Sepanjang minggu ini, dan sedikit demi sedikit, London berubah menjadi kuning dan hitam. Stiker di eskalator Tube. Syal yang diikatkan di tiang lampu. Gembok bergambar BVB di tepi Sungai Thames di Westminster. Para penggemar dengan mata terbelalak berseliweran di pub-pub di Soho, mengernyit melihat harga bir. Mencoba untuk menyerap setiap kenikmatan yang tersedia dari pengalaman sebelum – Anda tahu – sepak bola yang sebenarnya dimulai.
Sangatlah diperdebatkan apakah Borussia Dortmund merupakan tim luar terbesar di babak final dalam sejarah modern Liga Champion. Mungkin Internazionale musim lalu, mungkin Liverpool di tahun 2005. Bagaimanapun, dengan melihat tim lawan, hasil akhir di peringkat lima di Bundesliga dan perjalanan yang mereka nikmati hingga ke final, hanya sedikit yang memberikan mereka harapan di Wembley pada Sabtu malam.
“Saya yakin kami memiliki peluang,” ujar kepala eksekutif mereka, Hans-Joachim Watzke, di bandara Dortmund pada Jumat pagi, yang seperti teriakan-teriakan penuh semangat, mengarah ke sisi yang lebih ringan.
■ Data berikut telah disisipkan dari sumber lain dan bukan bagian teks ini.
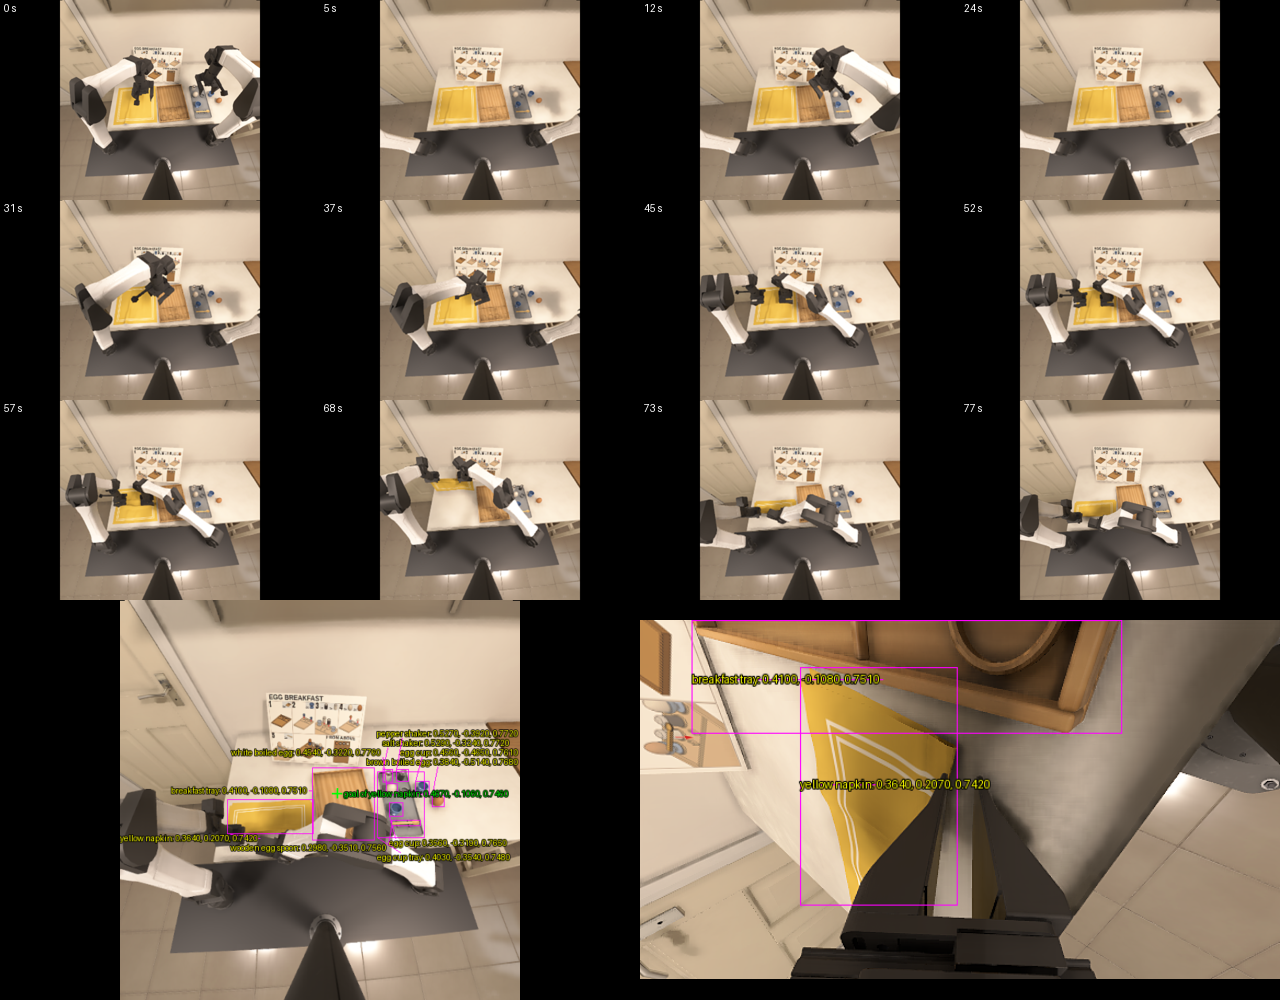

Dan jika Real Madrid berada di sini untuk urusan bisnis dan bisnis saja, bagi Dortmund, hal ini sedikit lebih kompleks. Sejak Jürgen Klopp membawa mereka meraih gelar liga dan piala di tahun 2012, mereka telah tujuh kali berada di peringkat dua Bundesliga, kalah dalam sembilan dari 14 pertandingan final piala. Jika Dortmund terlihat lebih menikmati perjalanan mereka dibandingkan klub-klub lain, hal ini dikarenakan mereka jarang sekali mendapatkan hasil yang baik.
Final Liga Champions terakhir mereka, juga di Wembley pada tahun 2013, memiliki suasana yang sama. Bahkan pada saat itu kekalahan tipis 2-1 dari Bayern Munich terasa seperti titik puncak, puncak dari proyek yang telah dibuat Klopp dengan spektakuler, dan hal itu terbukti.
Satu per satu permata dari tim brilian itu diambil. Mario Götze, Mats Hummels dan Robert Lewandowski oleh Bayern; Ilkay Gündogan oleh Manchester City; sisanya oleh waktu dan penurunan. Klopp sendiri bertahan, sampai tahun 2015, kelelahan dan terpukul. Bayern berada di tahap awal dari sebuah perjalanan yang pada akhirnya akan berakhir dengan 11 gelar Bundesliga secara beruntun. Maka, di kaki bukit rival mereka, Dortmund menyadari perlunya membangun sesuatu yang baru.
Selama paruh kedua dekade ini, Dortmund membangun sebuah model yang akan membuat iri benua ini. Bakat-bakat remaja seperti Jadon Sancho, Jude Bellingham, Erling Haaland dan Christian Pulisic diidentifikasi, dikontrak, dan pindah dengan keuntungan yang menggiurkan. Dortmund mampu menjual diri mereka kepada para pemain muda sebagai semacam sekolah yang siap pakai: menit bermain langsung dengan standar elit Liga Champions. Hal itu terlihat bagus di neraca keuangan. Para penggemar dapat menikmati sepak bola yang mendebarkan dan berenergi tinggi. Semua orang menang, selama mereka siap untuk mempersempit definisi mereka tentang “menang”.
Dalam jangka panjang, model Dortmund memiliki dua kelemahan utama. Yang pertama adalah bahwa model ini pada dasarnya menata ulang klub sebagai semacam rumah penampungan manusia, menata ulang pesepakbola itu sendiri sebagai aset yang dingin. Mungkin ini adalah strategi penanggulangan yang diperlukan di bawah bayang-bayang saingan yang dominan secara finansial. Namun ada garis tipis antara menyesuaikan diri dengan kenyataan dan menerima kenyataan, dan di suatu tempat di antara tujuh tempat kedua itu muncul penerimaan internal bahwa Dortmund telah menjadi klub yang disibukkan dengan mengukuhkan posisinya daripada menantangnya.